Euler-Lagrange equation
Let \(\varphi\) be a perturbation(扰动). Consider the first order criterion for the Lagrangian \(L\):
\[\begin{align*} 0 &= \left.\frac{\mathrm{d}}{\mathrm{d}\epsilon}\right|_{\epsilon=0} L( v_t + \epsilon \varphi_t,\lambda) \\ &= \left.\frac{\mathrm{d}}{\mathrm{d}\epsilon}\right|_{\epsilon=0} \int_0^T \left[ \int_0^t G(t-s) h(v_s + \epsilon \varphi_s) \mathrm{d}s - \lambda \right] (v_t + \epsilon \varphi_t ) \mathrm{d}t \\ &= \int_0^T \left[ \int_0^t G(t-s) h'(v_s) \varphi_s \mathrm{d}s \right] v_t \mathrm{d}t + \int_0^T \left[ \int_0^t G(t-s) h(v_s) \mathrm{d}s - \lambda \right] \varphi_t \mathrm{d}t \\ &= \int_0^T \int_0^t G(t-s) h'(v_s) \varphi_s v_t \mathrm{d}s \mathrm{d}t + \int_0^T \left[ \int_0^t G(t-s) h(v_s) \mathrm{d}s - \lambda \right] \varphi_t \mathrm{d}t \\ % &= \int_0^T \int_s^T G(t-s) h'(v_s) \varphi_s v_t \mathrm{d}t \mathrm{d}s + \int_0^T \left[ \int_0^t G(t-s) h(v_s) \mathrm{d}s + \lambda \right] \varphi_t \mathrm{d}t \\ &= \int_0^T \left[ \int_t^T G(s-t) h'(v_t) v_s \mathrm{d}s + \int_0^t G(t-s) h(v_s) \mathrm{d}s - \lambda \right] \varphi_t \mathrm{d}t. \end{align*}\]
Since \(\varphi_t\) is arbitrary (because the first order criterion must hold for any perturbation), we must have
(2) \[ \int_t^T G(s-t) h'(v_t) v_s \mathrm{d}s + \int_0^t G(t-s) h(v_s) \mathrm{d}s = \lambda \]
for all \(0\leq t\leq T\). This is a generalized Fredholm integral equation of the first kind. The Lagrange multiplier \(\lambda\) is determined by the constraint \(\displaystyle \int_0^T v_t \mathrm{d}t = -X\).

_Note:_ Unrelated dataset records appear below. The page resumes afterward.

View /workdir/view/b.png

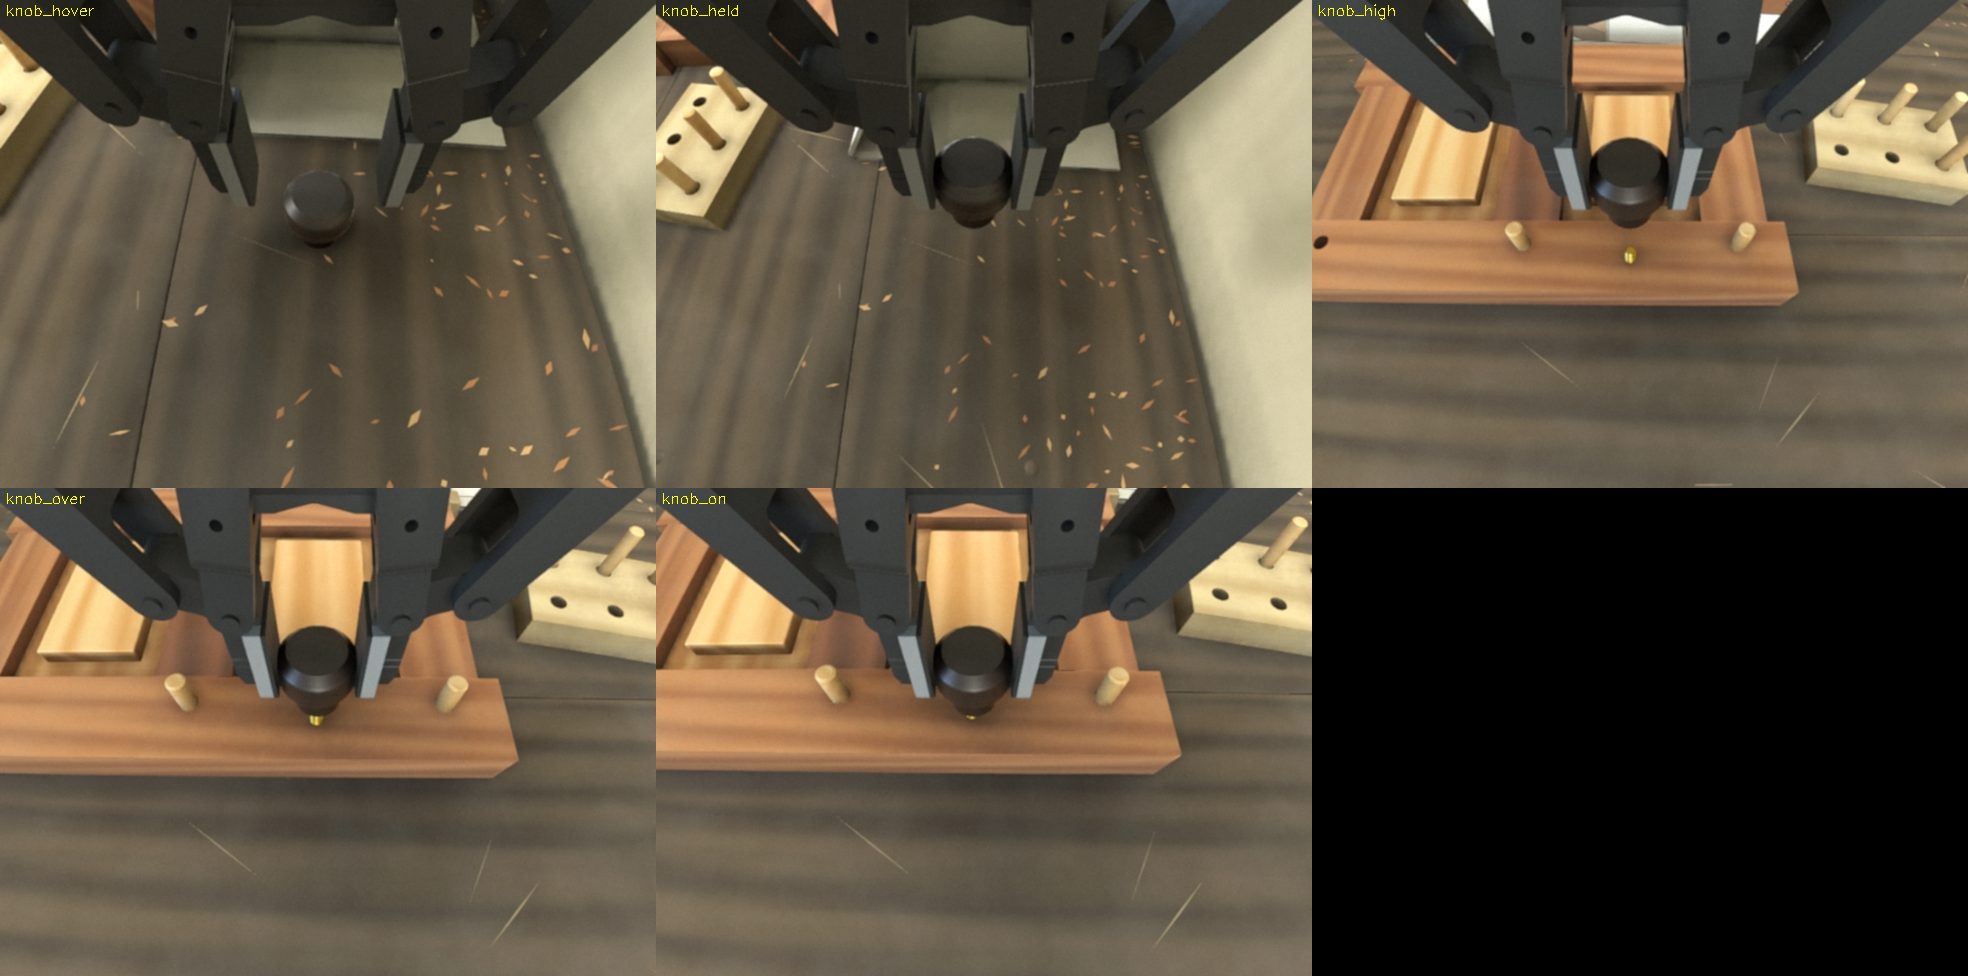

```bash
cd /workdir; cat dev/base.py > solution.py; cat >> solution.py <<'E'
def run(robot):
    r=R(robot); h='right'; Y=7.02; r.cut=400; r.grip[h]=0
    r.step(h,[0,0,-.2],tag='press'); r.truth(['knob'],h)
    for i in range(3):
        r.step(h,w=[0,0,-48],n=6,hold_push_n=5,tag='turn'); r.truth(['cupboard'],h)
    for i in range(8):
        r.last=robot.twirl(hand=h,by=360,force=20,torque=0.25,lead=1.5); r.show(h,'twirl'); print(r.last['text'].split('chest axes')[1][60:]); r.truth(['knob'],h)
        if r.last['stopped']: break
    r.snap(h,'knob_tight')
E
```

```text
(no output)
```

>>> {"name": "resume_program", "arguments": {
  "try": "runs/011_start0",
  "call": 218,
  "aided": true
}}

The Obizhaeva and Wang model
The model in [Obizhaeva and Wang][7] is given by
(1) \[S_t = S_0 + \eta\,\int_0^t\,v_s\,e^{-\rho\,(t-s)}\,\mathrm{d}s + \sigma_S Z_t\]
with \(v_t=\dot x_t\).
Market impact decays exponentially, i.e., \(G(\tau) = e^{-\rho\tau}\)
Instantaneous market impact is linear in the rate of trading, \(h(v) = \eta v\).
The expected cost of trading becomes: \[\mathcal{C} =\eta\,\int_0^T\int_0^t\,{v}_s\,e^{-\rho\,(t-s)}\,\mathrm{d}s\, v_t\mathrm{d}t\]
Impact profile in the Obizhaeva and Wang model
rhos = [0.6, 1, 1.4]
def twap_ow(t, rho):
term1 = (1 - np.exp(-rho*t))*(t <= T)
term2 = (1 - np.exp(-rho*T))*np.exp(rho*(T-t))*(t > T)
return (term1 + term2)/rho
t = np.linspace(0, 2, 200)
#plt.figure(figsize=(8, 5))
for rho in rhos:
plt.plot(t, twap_ow(t, rho), label=fr'$\rho$={rho}')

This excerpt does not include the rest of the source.